The aim of the present study was to evaluate AI patient’s the cortisol-secretion, both baseline and annually, over a five-year follow-up, focusing on the metabolic disorders and the blood pressure profile, assessed both clinically and through 24-h blood pressure monitoring.

2. Materials and Methods

In this retrospective study, after initial AI diagnosis, 132 patients (56 men and 76 women; the mean age of the participants was 61.7 ± 10.8 years) were enrolled and followed at the Departmental Unit of Arterial Hypertension of Policlinico Umberto I Hospital of Rome between 1 January 2016 and 31 December 2023.

Demographic, anthropometric, hemodynamic data, peripheral blood, and urine samples were collected in all patients to obtain biochemical parameters, blood glucose, lipid profile, and hormonal data. Blood pressure was clinically assessed by measuring pressure in a comfortable environment 3 times every 5 min between measurements. Moreover, a 24-h ambulatory blood pressure monitoring (ABPM) was performed in all subjects using the oscillometric technique, which involves a portable, lightweight, non-invasive monitor with a self-insufflating cuff (Spacelabs Medical, 90207, Issaquah, WA, USA). The recorded parameters with ABPM include average 24-h, daytime and nighttime systolic blood pressure (SBP), diastolic blood pressure (DBP), and mean heart rate (HR). Patients were classified as “dipper” (“dipping pattern”) if their nighttime SBP and DBP decreased by more than 10% and less than 20%. Ambulatory hypertension was defined as 24-h BP more than 130/80 mmHg.

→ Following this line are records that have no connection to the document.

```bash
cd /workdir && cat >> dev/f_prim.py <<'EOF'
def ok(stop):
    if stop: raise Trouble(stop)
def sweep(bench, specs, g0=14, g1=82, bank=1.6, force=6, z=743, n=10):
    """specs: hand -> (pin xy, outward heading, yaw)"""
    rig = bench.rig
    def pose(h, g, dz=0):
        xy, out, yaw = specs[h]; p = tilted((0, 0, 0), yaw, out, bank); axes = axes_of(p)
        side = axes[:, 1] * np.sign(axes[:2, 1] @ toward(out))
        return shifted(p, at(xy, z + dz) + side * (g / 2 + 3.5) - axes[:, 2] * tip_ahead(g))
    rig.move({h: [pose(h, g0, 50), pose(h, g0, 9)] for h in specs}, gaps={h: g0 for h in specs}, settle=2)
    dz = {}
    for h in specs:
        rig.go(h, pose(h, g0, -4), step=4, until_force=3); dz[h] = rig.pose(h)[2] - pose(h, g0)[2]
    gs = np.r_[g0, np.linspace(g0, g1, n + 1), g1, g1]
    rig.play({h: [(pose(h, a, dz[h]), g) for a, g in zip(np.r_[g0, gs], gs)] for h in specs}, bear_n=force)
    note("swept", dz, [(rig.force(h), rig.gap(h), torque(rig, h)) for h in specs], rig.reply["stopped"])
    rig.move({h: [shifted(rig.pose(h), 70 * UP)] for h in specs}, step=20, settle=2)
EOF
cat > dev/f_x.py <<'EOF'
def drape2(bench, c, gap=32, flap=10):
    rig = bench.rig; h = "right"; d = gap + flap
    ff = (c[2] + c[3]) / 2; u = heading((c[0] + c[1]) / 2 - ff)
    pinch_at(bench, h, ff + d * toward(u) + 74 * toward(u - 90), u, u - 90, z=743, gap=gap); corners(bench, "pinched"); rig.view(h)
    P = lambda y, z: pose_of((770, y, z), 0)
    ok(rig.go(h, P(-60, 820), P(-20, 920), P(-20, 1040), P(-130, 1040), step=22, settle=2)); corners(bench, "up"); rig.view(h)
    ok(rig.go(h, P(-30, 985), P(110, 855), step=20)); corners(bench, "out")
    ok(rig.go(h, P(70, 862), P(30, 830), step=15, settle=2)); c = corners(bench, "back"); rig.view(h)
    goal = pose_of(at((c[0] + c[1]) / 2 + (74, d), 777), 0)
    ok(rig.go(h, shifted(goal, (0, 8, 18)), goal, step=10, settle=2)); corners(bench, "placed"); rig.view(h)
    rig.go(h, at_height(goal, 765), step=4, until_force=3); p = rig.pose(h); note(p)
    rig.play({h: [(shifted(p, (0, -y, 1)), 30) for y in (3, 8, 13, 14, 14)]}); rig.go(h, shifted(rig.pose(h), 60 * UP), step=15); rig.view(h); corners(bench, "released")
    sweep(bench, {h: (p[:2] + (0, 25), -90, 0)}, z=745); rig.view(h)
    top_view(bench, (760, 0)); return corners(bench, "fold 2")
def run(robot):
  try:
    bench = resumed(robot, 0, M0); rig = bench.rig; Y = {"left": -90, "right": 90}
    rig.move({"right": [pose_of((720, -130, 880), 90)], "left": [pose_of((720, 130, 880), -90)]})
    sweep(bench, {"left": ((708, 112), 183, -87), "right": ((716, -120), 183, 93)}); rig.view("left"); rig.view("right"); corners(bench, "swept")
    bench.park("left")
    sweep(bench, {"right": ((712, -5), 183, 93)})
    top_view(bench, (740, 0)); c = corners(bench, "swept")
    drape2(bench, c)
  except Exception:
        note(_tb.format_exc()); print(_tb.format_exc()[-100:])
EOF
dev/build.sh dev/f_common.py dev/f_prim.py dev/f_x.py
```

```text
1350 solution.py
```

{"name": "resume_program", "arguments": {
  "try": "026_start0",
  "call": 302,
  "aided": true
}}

AI was diagnosed through an abdominal computed tomography (CT) or a magnetic resonance (MR) request, not for adrenal diseases. Radiological criteria adopted to diagnose an adrenal mass not malignant include pre-contrast medium infusion Hounsfield unites ≤ 10 HU, a wash-out ≥50% in 15 min after contrasting medium infusion and regular margins morphology; we also evaluated the dimensions of the adrenal adenoma by considering the greater diameter [2]. Moreover, a complete clinical and hormonal evaluation was performed to exclude the presence of pheochromocytoma, primary hyperaldosteronism, and evident clinical signs of hypercortisolism or hyperandrogenism. From the study, we have excluded patients with known or highly suspected tumours, renal diseases or cysts, a history of extended steroid intake, and patients without complete follow-up. The diagnosis of MACS was performed in those patients without signs and symptoms of overt Cushing’s syndrome and post DXM plasma cortisol concentration above 50 nmol/L (>1.8 μg/dL), confirmed by a second determination [1,2]. Patients with a baseline negative DXM test, in which autonomous cortisol secretion was excluded, were subsequently followed up annually for up to 5 years, evaluating anthropometric, biochemical, hormonal, imaging (CT or MR) and ABPM parameters. We have excluded from the study the patients who had, in addition to cortisol, a proven baseline autonomous hormone production. ACTH was measured with radioimmunoassay method (RIA), reference range 10–90 pg/mL, inter/intra-assay CV 8.3/6.2; plasma cortisol was measured with CMIA (Heterogenous chemiluminescent microparticle immunoassay), reference range 266–720 nmol/L, inter/intra-assay CV 5.5/4.5; UFC was measured with RIA, reference range 38–208 nmol/24 h, inter/intra-assay CV 5.5/4.5. All hormone assays were performed with commercially available kits. Plasma and urinary cortisol were measured through the Architect Cortisol Reagent Kit produced for Abbott by Fisher Scientific Company LLC, 8365 Valley Pike, Middletown, VA, USA.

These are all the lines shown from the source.